Vitamins and Minerals – How They Are Important for Oral Health

A healthy balanced diet is key to maintaining good oral health. A balanced diet provides the right quantities of vitamins and minerals. If the diet is not balanced, it can lead to deficiency diseases. Taking large amounts of vitamins and minerals is not healthy either. Therefore, the correct amount of vitamins and minerals is necessary for the proper functioning of cells and tissues and to fight infections.

Certain vitamins and minerals are particularly important for maintaining healthy teeth and gums. They play a crucial role in preventing tooth decay, gum disease and other conditions. Here are some of the important vitamins and minerals.

Calcium. The teeth are mostly made of calcium. Calcium is needed to keep the enamel of the teeth and bones that support the teeth healthy. If the diet does not contain sufficient amounts of calcium, it can lead to weakening of teeth, tooth decay and gum disease. Good sources of calcium include milk and other dairy products, beans and kale. If you have calcium deficiency, your doctor may also prescribe calcium supplements.

Vitamin D. Vitamin D is necessary for calcium absorption. Vitamin D deficiency can cause weakening of the bones and teeth. It also causes a condition known as ‘burning mouth syndrome’ which results in a metallic taste and dryness in the mouth. Vitamin D is present in milk, eggs and fish.

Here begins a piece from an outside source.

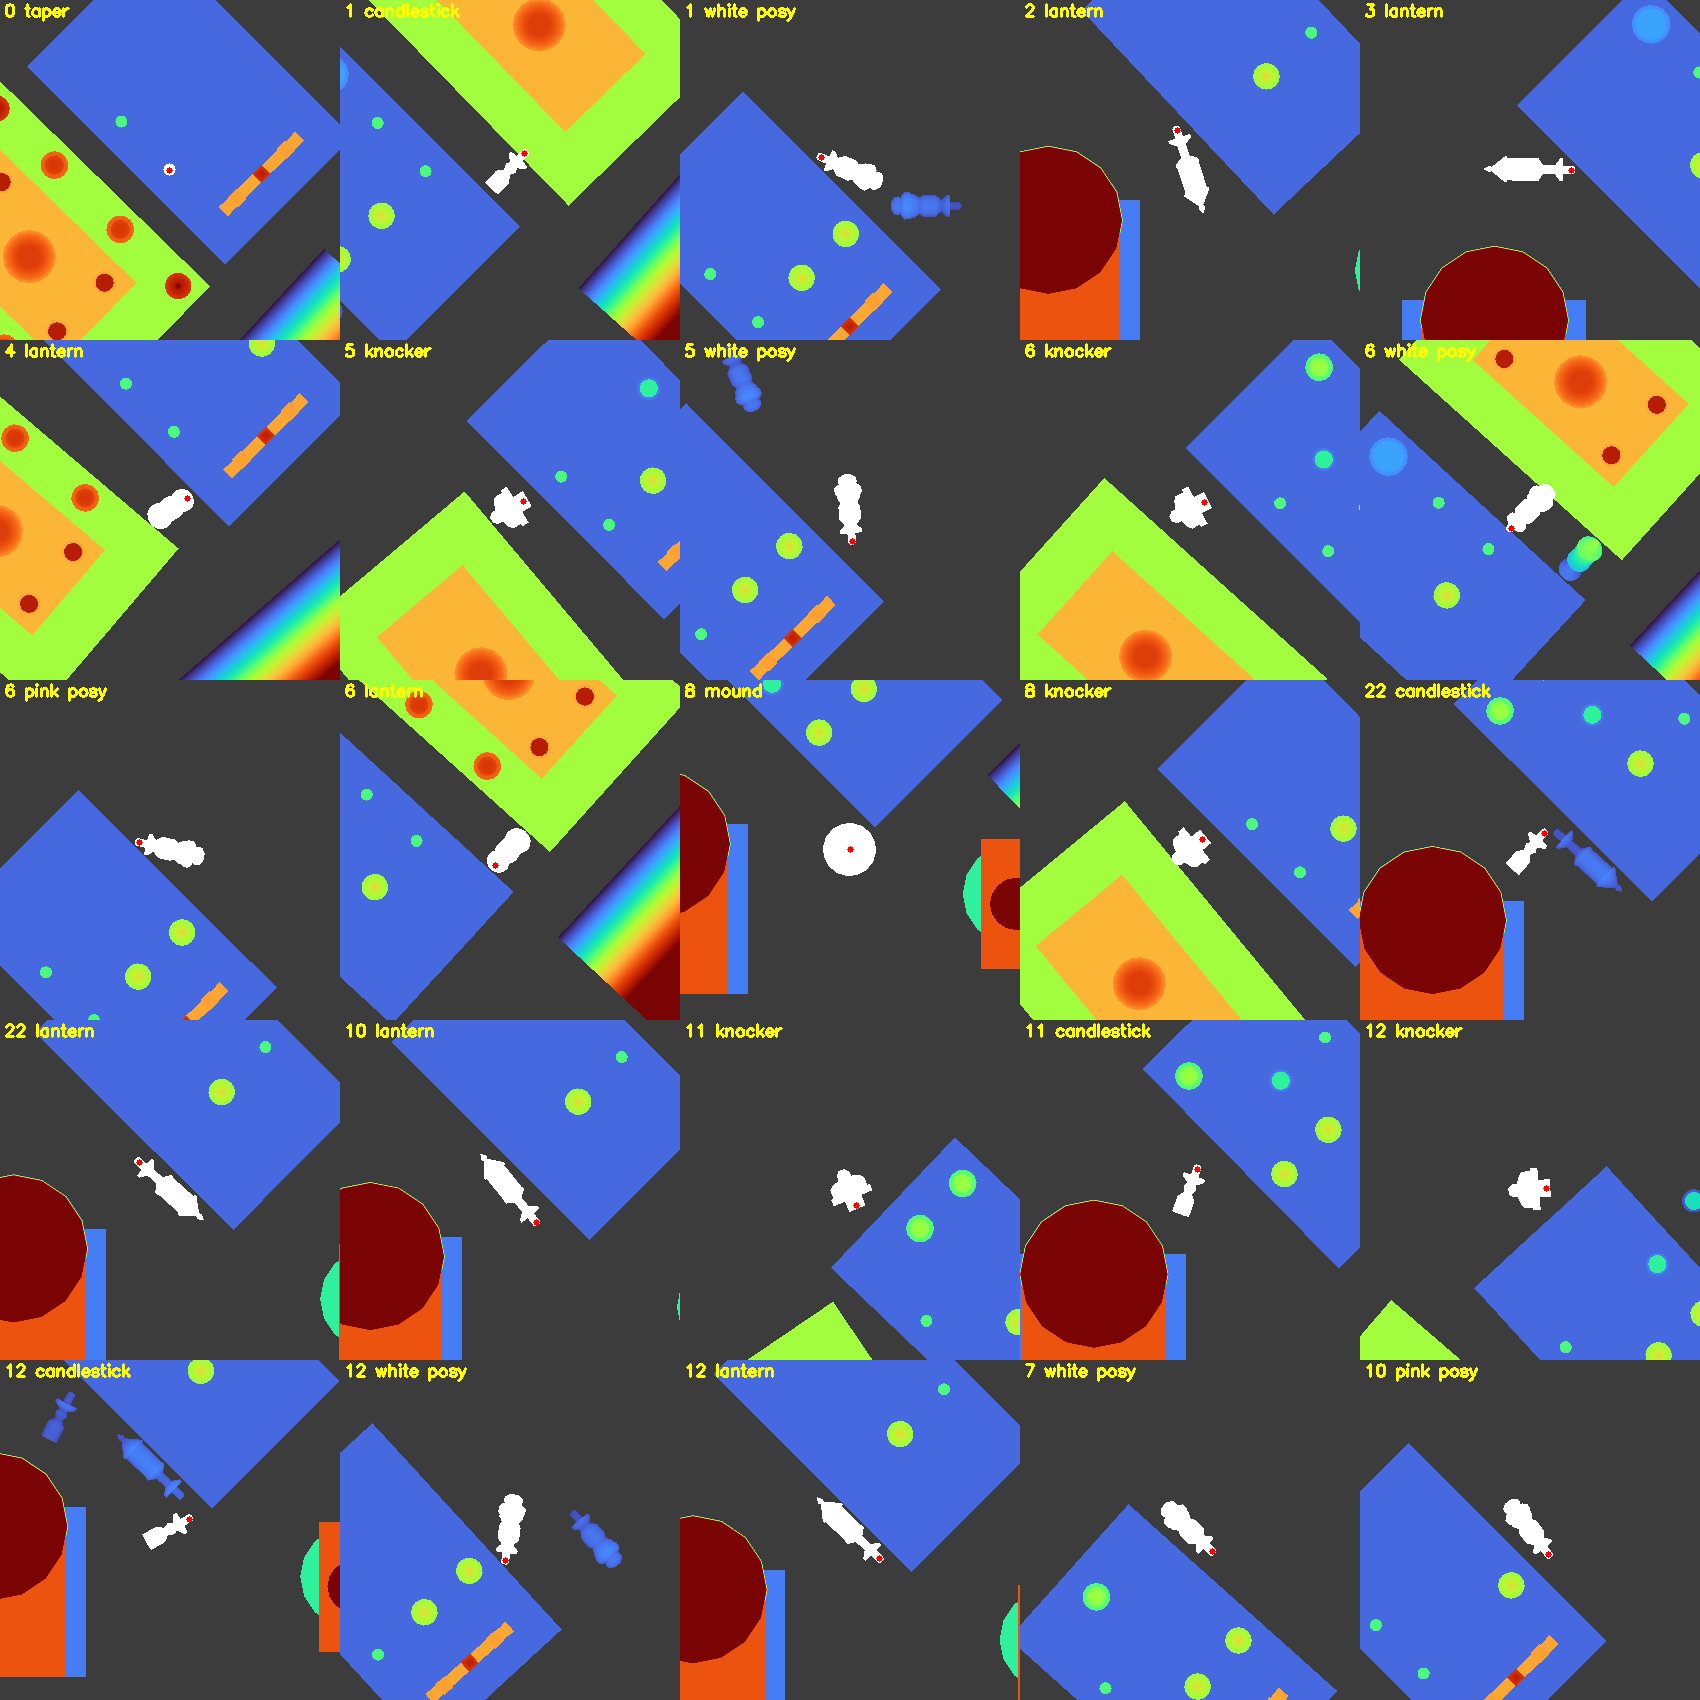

Iron. Iron is very important for normal functioning of the body. It plays a crucial role in the transportation of oxygen in the blood. Iron deficiency can cause anemia and weakening of the immune system. It can also lead to inflammation of the tongue and cause sores in the mouth. Iron deficiency can also make your mouth prone to bacterial infections. Important sources of iron include the red meats and chilies.

Magnesium. Magnesium is another important mineral needed by the body. It is necessary for building the enamel of the teeth. It also prevents formation of dental caries. Magnesium deficiency can cause discoloration of the teeth and increase the risk of dental cavities. Important sources of magnesium include spinach, kale and other green leafy vegetables.

Zinc. Zinc is necessary for proper functioning of the immune system. Taking foods rich in zinc can prevent bacterial growth and buildup of plaque. Zinc deficiency can increase the risk of gum disease. Good sources of zinc include meats, wheat, rice and other cereals.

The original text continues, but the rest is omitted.